Il primo dei due discorsi acclusi era stato tenuto dal presidente della Montedison il 23 febbraio 1972 all'Accademia militare di Modena e pubblicato sull’«Erba voglio» di luglio-agosto 1972 «a cura di Giorgio Radice», presumibile nom de plume del redattore dell’«Espresso» Giuseppe Turani (citato a fine numero tra i collaboratori), che lo presenta come originariamente «fatto pubblicare da Cefis sul mensile “Successo” a mo’ di manifesto ideologico», rimarcandovi la «totale riduzione a un unico “valore”: la crescita, lo sviluppo, il moltiplicarsi delle multinazionali», e il «ruolo tecnocratico-dominante all’ombra delle grandi aziende» auspicato per le forza armate. Il secondo discorso, destinato l’11 marzo 1973 alla vicentina Scuola di cultura cattolica, rifà la storia della Montedison per fissarsi sugli obiettivi: concentrazione degli impianti, mobilità del lavoro, superamento del meridionalismo, sostegno mediatico dell’azienda.

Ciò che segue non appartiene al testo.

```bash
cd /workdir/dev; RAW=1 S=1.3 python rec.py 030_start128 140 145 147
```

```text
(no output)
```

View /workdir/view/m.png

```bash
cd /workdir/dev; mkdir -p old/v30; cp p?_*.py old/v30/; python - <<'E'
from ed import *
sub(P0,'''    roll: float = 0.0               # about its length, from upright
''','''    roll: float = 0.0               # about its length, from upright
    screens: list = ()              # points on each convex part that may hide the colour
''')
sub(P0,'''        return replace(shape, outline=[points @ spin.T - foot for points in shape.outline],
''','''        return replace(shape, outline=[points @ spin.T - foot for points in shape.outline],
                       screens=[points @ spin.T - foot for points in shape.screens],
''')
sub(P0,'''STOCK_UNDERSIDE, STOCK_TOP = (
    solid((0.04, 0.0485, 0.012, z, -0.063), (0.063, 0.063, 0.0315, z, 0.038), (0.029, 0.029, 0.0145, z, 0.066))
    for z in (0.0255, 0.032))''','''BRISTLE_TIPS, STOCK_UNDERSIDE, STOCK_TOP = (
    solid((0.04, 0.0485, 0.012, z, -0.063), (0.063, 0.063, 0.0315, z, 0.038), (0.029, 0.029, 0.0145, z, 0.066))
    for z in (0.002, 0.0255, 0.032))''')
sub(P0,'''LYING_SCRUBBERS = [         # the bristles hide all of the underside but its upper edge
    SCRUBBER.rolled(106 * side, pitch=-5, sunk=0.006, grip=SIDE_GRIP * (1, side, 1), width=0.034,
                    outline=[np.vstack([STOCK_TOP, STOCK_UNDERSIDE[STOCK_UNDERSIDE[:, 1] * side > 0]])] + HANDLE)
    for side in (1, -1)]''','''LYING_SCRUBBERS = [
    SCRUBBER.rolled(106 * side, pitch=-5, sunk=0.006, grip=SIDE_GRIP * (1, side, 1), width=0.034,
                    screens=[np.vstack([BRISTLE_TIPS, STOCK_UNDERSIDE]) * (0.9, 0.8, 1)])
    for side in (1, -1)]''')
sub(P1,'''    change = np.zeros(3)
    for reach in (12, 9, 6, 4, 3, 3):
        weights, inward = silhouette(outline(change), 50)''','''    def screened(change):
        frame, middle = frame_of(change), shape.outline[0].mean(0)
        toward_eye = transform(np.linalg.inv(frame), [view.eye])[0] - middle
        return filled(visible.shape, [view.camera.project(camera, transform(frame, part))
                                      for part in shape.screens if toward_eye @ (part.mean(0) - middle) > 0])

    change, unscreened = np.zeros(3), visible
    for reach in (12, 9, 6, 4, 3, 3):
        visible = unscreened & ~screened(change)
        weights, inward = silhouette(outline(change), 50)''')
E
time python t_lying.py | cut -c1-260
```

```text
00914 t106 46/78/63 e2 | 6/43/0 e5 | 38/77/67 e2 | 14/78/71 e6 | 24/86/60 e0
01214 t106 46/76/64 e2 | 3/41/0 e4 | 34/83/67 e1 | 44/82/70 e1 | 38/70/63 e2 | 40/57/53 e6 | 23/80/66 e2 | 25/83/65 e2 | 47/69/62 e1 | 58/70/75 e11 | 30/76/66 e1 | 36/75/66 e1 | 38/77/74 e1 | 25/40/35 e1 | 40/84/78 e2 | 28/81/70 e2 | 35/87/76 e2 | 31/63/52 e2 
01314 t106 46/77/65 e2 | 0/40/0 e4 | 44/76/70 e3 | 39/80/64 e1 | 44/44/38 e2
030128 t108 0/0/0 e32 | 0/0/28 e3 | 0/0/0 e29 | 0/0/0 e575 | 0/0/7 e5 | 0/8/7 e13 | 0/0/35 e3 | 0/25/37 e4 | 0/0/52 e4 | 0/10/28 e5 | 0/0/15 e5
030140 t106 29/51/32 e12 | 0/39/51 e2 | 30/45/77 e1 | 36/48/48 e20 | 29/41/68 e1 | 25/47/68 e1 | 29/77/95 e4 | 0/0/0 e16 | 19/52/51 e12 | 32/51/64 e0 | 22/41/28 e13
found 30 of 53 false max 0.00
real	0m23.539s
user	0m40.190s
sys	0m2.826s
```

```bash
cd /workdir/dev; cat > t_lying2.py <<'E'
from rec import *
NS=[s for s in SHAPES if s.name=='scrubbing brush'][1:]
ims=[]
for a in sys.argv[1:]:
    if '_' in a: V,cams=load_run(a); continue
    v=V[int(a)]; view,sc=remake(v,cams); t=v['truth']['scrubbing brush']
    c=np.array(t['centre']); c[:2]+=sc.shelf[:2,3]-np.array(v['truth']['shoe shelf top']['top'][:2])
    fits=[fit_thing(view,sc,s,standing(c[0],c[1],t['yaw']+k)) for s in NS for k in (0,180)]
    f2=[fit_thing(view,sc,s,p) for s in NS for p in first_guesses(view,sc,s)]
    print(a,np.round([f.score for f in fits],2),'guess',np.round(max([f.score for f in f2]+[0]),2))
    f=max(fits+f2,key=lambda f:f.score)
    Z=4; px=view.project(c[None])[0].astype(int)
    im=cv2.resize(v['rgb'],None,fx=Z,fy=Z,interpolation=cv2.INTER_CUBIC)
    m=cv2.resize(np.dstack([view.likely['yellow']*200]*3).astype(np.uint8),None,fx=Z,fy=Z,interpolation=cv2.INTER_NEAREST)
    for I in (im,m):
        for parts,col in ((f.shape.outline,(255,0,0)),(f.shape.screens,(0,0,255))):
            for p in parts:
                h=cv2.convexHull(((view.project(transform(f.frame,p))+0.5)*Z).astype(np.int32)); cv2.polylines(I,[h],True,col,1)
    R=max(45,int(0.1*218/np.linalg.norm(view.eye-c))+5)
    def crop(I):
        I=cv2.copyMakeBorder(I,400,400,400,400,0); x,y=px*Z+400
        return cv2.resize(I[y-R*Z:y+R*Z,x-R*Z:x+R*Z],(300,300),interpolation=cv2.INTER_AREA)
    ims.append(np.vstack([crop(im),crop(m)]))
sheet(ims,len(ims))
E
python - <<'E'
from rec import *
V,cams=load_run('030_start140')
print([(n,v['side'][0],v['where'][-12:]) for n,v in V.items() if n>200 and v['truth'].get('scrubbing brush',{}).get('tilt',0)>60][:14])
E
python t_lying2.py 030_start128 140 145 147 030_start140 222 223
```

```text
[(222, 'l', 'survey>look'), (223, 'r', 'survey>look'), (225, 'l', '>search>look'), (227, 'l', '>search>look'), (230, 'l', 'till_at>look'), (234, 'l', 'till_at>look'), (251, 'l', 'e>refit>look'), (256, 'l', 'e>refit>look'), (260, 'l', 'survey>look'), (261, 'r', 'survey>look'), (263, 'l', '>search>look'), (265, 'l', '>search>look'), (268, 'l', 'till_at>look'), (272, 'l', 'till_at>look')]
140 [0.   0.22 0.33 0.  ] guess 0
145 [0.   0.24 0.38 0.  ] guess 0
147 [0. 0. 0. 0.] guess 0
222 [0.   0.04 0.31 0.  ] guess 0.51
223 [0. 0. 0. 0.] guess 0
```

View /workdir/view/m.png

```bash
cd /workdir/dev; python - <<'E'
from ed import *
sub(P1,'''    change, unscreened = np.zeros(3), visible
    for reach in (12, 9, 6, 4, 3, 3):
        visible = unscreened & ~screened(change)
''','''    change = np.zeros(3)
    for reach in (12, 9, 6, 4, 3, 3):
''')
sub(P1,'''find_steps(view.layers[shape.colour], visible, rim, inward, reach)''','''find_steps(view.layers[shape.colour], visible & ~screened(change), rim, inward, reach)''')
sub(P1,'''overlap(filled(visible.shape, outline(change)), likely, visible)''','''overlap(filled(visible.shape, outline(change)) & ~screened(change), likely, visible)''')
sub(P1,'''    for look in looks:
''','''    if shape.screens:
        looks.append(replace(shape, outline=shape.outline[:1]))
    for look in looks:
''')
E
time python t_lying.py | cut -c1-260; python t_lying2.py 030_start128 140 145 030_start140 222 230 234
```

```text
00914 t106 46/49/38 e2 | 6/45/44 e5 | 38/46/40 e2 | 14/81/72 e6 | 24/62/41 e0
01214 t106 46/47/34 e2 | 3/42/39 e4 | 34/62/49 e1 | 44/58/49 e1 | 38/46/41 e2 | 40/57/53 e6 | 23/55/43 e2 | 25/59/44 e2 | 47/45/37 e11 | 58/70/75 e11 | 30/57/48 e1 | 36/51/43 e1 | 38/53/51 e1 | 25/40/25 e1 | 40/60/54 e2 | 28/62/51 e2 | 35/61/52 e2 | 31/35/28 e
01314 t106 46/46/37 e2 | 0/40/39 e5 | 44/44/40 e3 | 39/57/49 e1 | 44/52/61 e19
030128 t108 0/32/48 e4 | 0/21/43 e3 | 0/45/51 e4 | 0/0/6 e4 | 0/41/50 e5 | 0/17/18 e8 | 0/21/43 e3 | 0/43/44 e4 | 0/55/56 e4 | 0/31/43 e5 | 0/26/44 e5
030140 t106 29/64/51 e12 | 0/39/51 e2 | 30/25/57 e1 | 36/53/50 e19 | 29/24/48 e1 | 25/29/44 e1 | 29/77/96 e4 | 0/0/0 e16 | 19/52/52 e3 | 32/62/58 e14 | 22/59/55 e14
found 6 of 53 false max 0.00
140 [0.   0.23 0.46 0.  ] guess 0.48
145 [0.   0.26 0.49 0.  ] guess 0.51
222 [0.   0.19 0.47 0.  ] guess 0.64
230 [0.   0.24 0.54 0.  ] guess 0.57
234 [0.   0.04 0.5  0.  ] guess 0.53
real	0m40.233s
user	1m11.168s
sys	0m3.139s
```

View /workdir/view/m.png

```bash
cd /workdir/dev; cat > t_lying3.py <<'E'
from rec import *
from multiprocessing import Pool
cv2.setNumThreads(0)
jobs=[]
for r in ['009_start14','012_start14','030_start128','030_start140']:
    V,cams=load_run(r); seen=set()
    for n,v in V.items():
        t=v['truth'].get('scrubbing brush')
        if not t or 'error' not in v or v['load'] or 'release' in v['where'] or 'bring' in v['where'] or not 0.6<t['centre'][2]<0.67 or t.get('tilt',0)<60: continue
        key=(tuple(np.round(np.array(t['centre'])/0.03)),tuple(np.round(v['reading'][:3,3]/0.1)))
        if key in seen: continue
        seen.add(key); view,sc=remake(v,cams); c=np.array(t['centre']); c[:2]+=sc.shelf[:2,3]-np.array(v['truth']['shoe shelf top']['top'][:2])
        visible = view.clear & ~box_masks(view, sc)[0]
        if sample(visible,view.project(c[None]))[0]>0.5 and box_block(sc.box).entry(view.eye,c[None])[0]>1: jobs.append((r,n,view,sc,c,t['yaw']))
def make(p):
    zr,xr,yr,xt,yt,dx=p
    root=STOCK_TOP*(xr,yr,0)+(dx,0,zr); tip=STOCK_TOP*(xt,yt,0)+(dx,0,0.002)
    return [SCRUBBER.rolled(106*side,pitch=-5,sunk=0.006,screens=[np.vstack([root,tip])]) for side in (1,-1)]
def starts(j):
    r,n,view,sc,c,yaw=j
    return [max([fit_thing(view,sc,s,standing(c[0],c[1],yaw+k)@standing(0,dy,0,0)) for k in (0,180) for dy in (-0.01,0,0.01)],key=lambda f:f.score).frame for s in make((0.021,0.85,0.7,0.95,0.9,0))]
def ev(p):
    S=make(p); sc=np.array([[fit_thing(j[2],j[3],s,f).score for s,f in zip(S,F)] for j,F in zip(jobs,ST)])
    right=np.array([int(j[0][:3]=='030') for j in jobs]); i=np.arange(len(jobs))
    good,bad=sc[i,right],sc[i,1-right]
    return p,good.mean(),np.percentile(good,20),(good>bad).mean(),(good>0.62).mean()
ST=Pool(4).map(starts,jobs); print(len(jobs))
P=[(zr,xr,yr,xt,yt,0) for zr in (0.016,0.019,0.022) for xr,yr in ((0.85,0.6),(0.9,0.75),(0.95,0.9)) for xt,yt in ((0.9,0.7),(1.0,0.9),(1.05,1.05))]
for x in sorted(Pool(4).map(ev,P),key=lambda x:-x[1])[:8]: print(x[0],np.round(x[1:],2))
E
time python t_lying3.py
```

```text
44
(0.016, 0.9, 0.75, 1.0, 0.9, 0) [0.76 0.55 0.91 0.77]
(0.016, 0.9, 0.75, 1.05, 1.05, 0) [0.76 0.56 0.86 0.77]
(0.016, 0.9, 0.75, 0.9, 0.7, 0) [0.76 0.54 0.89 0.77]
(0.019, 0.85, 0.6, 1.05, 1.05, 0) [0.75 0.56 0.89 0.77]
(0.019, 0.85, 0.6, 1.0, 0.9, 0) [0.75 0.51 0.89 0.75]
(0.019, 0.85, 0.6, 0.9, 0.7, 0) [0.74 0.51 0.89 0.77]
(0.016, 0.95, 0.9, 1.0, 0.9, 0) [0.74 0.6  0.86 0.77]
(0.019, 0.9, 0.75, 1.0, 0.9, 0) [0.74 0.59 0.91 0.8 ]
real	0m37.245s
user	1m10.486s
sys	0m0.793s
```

Pasolini non risponde ma, parlando il 7 settembre alla Festa provinciale dell’«Unità» di Milano, chiede: «Perché questo genocidio dovuto all’acculturazione imposta subdolamente dalle classi dominanti? Ma perché la classe dominante ha scisso nettamente progresso esviluppo. Ad essa interessa solo lo sviluppo, perché solo da lì trae i suoi profitti. […] Se volete capirlo meglio, leggete il discorso di Cefis agli allievi di Modena, e vi troverete una nozione di sviluppo come potere multinazionale – o transnazionale come dicono i sociologhi – fondato fra l’altro su un esercito non più nazionale, tecnologicamente avanzatissimo, ma estraneo alla realtà del proprio Paese. Tutto questo dà un colpo di spugna al fascismo tradizionale; ma in realtà si sta assestando una forma di fascismo completamente nuova e ancora più pericolosa».
Quella sera tra gli stand s’incontrarono, e Pasolini deve aver promesso un contributo al«libretto», se Fachinelli il 20 settembre gli invia un pacco specificando: «le faccio avere una conferenza di Cefis e una fotocopia del libro su di lui, ritirato».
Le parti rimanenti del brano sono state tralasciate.